Hi Adrian,
Well done on the move from Liberty, I did the same a few years back after my financial advisor (who earned a commission even) couldn't comprehend that I wanted to move from an active to a passive UT, yikes! And those policy structures ensure they take more than they are worth from us uninformed investors!
Same as you, I've moved my RA to EE, initially, only bundles were available and I bought those, whereas now the UT options also exist. In my view the Satrix Balanced Fund is the best bang for the buck, it indexes and its fee structure is lower. Since you won't be trading frequently on this account, the differences between it shouldn't matter significantly. I still keep my bundles, which is subject to a management fee, ETF TERs, ETF buy-sell spreads and the like. In a rough Excel sheet I calculated that I'll incur a ~0.4% loss in investment if I sell the bundles and moved it to the UTs, not even factoring in the brokerage of the UT purchase yet.

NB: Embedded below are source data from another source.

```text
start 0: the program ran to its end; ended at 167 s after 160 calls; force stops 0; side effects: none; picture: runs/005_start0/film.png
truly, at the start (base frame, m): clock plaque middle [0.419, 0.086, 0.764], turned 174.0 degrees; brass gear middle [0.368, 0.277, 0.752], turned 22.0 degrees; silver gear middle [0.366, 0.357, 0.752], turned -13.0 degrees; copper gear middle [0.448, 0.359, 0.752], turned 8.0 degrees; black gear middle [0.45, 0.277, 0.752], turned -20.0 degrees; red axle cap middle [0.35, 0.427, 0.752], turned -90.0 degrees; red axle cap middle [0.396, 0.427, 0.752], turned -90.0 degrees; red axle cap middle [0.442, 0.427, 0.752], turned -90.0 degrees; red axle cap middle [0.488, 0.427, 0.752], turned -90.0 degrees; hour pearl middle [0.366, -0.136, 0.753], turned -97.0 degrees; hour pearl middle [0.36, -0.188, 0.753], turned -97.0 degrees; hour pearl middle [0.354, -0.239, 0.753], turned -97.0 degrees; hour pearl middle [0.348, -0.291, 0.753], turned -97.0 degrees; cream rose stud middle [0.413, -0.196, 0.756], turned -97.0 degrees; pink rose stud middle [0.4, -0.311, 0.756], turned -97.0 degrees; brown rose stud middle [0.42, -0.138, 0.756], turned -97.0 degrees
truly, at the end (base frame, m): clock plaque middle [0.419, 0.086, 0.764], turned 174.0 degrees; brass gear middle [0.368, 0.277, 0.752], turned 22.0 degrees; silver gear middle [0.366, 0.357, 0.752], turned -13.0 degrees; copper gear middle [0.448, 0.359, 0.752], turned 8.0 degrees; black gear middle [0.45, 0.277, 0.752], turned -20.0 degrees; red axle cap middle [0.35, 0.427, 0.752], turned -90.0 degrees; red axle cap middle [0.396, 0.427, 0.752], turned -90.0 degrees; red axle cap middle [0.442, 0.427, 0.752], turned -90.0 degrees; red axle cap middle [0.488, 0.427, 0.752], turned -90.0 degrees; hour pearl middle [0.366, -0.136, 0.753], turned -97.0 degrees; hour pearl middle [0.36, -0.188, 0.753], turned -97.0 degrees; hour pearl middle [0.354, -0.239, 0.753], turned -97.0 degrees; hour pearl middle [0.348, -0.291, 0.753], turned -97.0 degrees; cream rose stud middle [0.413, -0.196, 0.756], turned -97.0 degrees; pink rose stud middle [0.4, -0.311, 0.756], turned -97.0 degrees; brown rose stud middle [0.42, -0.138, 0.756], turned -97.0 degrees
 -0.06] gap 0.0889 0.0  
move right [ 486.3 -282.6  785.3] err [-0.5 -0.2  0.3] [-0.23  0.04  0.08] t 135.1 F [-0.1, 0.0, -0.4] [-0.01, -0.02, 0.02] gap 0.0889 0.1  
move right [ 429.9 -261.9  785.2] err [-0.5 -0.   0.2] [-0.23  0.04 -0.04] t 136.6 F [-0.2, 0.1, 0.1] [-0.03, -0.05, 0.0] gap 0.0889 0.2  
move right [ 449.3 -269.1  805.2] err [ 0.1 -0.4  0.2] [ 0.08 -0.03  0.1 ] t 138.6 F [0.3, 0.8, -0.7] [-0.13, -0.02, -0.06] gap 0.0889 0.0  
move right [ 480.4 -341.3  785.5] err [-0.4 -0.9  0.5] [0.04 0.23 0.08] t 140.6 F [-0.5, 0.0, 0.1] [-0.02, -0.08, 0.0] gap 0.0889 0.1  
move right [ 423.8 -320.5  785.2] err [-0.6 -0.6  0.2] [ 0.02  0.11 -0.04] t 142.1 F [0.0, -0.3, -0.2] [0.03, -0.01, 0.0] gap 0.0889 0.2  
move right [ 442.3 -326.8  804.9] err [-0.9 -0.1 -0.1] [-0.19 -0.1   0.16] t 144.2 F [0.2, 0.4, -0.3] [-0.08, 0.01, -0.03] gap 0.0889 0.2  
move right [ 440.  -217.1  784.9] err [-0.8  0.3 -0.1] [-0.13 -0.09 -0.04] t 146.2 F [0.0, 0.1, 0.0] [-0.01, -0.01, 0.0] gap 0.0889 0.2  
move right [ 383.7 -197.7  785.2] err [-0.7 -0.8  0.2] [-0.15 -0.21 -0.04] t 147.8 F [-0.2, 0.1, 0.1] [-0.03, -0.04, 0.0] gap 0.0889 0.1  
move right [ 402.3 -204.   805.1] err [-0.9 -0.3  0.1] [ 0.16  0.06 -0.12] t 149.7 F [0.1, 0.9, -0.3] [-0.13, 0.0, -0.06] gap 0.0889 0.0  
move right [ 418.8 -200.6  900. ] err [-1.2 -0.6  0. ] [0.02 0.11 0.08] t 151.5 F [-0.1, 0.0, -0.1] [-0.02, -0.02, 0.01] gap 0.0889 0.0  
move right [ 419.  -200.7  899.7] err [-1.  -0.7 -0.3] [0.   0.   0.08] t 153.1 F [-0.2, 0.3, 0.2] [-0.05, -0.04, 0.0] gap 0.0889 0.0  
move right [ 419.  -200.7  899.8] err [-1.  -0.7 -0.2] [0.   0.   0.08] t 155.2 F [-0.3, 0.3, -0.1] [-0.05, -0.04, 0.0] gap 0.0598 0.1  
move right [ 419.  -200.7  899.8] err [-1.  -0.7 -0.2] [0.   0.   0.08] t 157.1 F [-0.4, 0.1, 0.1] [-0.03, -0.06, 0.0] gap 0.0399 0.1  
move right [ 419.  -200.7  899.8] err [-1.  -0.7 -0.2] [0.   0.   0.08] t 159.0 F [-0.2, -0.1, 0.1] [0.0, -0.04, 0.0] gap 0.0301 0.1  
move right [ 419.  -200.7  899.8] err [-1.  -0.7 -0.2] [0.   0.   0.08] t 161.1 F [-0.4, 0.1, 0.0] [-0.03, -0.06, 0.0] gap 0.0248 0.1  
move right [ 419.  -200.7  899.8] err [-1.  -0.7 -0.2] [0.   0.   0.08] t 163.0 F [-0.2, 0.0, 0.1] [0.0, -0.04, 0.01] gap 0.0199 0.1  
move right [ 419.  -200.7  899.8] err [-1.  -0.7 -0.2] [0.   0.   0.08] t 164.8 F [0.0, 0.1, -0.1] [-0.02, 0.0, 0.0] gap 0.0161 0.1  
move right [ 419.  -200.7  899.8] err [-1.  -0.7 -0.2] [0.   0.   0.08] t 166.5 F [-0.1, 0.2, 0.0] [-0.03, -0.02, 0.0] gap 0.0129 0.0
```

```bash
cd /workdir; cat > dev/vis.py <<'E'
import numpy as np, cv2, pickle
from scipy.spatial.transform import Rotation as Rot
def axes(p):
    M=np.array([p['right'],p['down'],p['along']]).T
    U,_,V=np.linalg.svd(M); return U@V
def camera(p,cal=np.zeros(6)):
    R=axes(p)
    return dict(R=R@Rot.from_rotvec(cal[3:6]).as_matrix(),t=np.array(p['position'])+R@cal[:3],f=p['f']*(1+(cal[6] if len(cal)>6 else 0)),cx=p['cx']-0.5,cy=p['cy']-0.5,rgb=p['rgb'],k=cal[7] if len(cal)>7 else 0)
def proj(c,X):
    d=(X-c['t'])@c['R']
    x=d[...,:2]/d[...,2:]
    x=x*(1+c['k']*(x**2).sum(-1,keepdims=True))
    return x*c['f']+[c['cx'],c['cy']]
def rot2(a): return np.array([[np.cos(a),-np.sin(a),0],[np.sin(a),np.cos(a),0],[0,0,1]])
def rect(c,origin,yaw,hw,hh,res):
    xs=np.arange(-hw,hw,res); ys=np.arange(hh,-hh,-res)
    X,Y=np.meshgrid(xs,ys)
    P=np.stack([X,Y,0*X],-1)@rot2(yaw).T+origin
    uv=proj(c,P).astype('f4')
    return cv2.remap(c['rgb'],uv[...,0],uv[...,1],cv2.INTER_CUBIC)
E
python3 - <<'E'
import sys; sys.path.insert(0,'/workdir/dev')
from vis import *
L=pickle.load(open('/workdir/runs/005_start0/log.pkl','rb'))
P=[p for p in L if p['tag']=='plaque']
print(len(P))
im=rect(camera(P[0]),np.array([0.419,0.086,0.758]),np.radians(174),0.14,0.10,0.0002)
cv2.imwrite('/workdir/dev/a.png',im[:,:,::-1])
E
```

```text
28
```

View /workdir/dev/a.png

There's an abundance of UT vs ETF information on the internet. I think the main advantage is that UTsFor an RA, I think it is largely negligible, and you should pick the best investment / cost structure you would like to pursue. I am more in favour of the UT as its 100% passive, whereas the Bundles command a fee to select ETFs (and some shares in some options) on your behalf - which isn't rocket science any case and would not necessarily maximise your returns. If the bundle had some hedge funds or exotic assets not already on EE, then sure, but otherwise, Satrix Balanced every month.